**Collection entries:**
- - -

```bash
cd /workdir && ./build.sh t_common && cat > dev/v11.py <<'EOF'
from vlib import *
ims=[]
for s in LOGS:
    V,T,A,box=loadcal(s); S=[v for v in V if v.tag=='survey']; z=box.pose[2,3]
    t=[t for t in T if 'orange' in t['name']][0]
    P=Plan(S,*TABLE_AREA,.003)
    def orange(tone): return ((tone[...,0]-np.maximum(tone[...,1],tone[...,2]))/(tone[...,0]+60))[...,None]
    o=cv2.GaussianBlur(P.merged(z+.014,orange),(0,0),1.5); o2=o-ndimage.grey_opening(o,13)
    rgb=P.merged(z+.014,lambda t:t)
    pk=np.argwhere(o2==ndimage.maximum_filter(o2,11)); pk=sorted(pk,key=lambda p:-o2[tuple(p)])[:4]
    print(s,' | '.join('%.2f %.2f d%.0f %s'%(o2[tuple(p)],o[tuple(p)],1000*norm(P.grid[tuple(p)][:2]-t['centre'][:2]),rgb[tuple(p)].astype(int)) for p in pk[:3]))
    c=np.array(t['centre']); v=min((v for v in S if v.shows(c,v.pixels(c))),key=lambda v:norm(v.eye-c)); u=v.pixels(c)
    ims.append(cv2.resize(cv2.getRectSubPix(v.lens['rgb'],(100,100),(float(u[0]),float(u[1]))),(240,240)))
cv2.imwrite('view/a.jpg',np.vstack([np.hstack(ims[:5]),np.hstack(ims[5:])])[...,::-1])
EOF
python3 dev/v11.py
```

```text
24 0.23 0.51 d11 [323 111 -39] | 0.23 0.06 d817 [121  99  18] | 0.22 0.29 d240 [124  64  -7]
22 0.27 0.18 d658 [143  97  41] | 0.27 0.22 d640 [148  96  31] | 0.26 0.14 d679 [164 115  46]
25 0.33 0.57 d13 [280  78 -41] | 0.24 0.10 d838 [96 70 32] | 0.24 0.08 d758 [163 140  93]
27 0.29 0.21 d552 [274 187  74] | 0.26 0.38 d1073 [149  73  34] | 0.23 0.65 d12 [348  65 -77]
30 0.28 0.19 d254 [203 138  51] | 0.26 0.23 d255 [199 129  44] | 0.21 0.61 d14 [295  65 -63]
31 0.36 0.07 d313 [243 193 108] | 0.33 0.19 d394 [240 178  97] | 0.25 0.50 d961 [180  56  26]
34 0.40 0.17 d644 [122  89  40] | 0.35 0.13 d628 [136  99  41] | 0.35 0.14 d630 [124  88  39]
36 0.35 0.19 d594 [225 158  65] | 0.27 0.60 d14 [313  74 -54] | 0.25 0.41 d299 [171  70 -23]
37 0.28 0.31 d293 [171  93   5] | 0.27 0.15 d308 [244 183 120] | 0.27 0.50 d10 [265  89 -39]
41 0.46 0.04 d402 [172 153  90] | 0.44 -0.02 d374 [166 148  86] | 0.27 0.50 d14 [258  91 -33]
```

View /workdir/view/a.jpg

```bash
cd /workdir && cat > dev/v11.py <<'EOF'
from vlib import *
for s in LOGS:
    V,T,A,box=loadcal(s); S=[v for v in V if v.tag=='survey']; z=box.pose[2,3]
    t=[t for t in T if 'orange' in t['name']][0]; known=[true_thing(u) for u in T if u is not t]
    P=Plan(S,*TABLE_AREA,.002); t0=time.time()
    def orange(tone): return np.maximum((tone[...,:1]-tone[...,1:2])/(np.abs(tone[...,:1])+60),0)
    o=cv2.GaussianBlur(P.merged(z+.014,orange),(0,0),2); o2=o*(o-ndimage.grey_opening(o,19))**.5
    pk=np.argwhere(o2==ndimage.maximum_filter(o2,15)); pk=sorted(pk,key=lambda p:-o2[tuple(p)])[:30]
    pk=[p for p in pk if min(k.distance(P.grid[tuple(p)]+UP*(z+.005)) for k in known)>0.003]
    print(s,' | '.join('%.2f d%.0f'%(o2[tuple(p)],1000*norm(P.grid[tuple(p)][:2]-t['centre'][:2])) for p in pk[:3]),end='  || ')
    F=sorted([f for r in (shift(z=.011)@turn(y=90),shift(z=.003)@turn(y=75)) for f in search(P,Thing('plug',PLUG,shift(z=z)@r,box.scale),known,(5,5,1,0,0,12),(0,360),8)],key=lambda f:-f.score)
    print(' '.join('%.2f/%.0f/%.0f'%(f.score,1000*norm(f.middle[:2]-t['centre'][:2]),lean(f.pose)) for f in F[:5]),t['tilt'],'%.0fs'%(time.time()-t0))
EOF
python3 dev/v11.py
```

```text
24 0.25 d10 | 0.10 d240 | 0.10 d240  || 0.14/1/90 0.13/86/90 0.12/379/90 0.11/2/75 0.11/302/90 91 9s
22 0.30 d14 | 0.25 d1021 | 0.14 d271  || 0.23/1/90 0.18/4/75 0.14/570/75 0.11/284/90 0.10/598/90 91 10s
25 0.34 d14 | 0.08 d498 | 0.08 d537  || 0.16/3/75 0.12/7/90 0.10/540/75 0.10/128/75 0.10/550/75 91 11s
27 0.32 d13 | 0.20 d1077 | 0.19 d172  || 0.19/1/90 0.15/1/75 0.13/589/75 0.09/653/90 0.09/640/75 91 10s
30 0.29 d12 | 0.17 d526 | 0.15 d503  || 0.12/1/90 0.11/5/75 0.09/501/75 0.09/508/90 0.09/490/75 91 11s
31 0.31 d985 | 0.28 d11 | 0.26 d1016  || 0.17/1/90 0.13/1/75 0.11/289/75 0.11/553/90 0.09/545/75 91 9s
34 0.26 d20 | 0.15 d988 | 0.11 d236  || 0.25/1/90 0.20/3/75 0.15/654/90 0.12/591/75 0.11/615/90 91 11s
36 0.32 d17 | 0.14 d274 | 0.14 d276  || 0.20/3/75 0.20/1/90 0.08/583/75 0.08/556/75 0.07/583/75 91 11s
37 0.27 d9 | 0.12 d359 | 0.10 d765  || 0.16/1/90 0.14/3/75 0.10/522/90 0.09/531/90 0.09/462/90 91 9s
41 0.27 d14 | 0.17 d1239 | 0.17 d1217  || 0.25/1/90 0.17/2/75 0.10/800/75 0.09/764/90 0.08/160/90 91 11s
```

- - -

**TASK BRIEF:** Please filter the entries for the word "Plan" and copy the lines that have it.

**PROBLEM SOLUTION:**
    P=Plan(S,*TABLE_AREA,.003)
    P=Plan(S,*TABLE_AREA,.002); t0=time.time()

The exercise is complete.